Mereka ingin tinggal dalam keadaan dimana Allah amat berkenan dan sepanjang keadaan itu menyenangkan Allah. Mereka tak bisa berbuat dosa lagi, ataupun menjalankan tindakan yang kurang sabar sedikitpun juga, ataupun melakukan ketidak-sempurnaan yang kecil sekalipun. Mereka mengasihi Allah lebih besar dari pada mengasihi dirinya sendiri ataupun mengasihi segala benda lainnya. Mereka mengasihi Allah dengan kasih yang sempurna, murni, tulus, tanpa pamrih. Mereka dihibur oleh para malaikat. Mereka diyakinkan akan keselamatan kekal mereka, dan mereka dipenuhi dengan pengharapan yang tak bisa dikecewakan lagi.

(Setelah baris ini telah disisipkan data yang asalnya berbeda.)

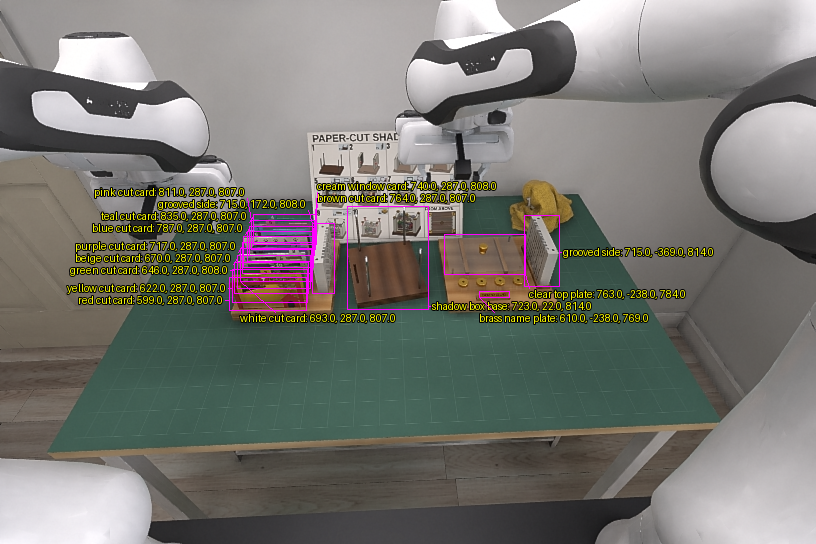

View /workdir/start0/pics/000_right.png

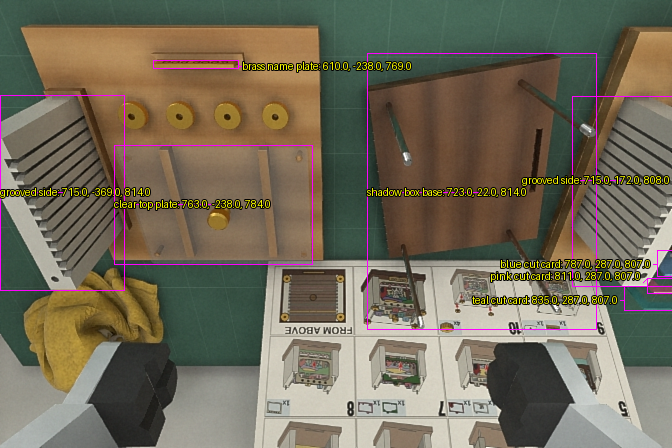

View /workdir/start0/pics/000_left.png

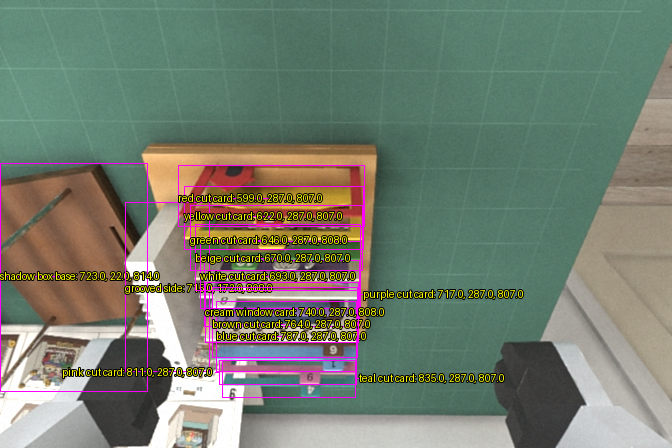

Kesedihan terbesar mereka disembuhkan oleh damai yang besar. Jika melihat penderitaan mereka, mereka adalah seperti di neraka. Namun jika melihat kesenangan yang diberikan kepada hati mereka, oleh sifat kemurahan hati, kemurahan hati yang lebih kuat dari pada kematian, dan lebih kuat dari pada neraka, maka mereka tergolong makhluk Surgawi. Kemurahan hati yang lampu-lampunya adalah nyala api (Kid. 8). “Keadaan yang berbahagia”, demikian kata Uskup yang suci itu, “yang lebih menggiurkan dari pada kedahsyatan, karena nyala apinya adalah nyala api kasih dan kemurahan hati”.
Demikianlah ajaran para doktor Gereja, dari mana kita bisa mengerti bahwa jika sakitnya Api Penyucian adalah berat dan keras, tetapi hal itu terjadi bukannya tanpa penghiburan. Ketika Tuhan memberikan salibNya kepada kita didalam kehidupan ini, Dia sekaligus mencurahkan rahmatNya yang terbesar, dan didalam memurnikan jiwa-jiwa didalam Api Penyucian seperti emas didalam mangkuk pembakar, Tuhan menenangkan keganasan nyala api itu dengan penghiburan yang tak terkatakan besarnya. Kita tak boleh lupa akan adanya unsur penghiburan ini, sisi yang terang dari gambaran suram dari Api Penyucian, yang akan kita lihat lebih jauh lagi nanti.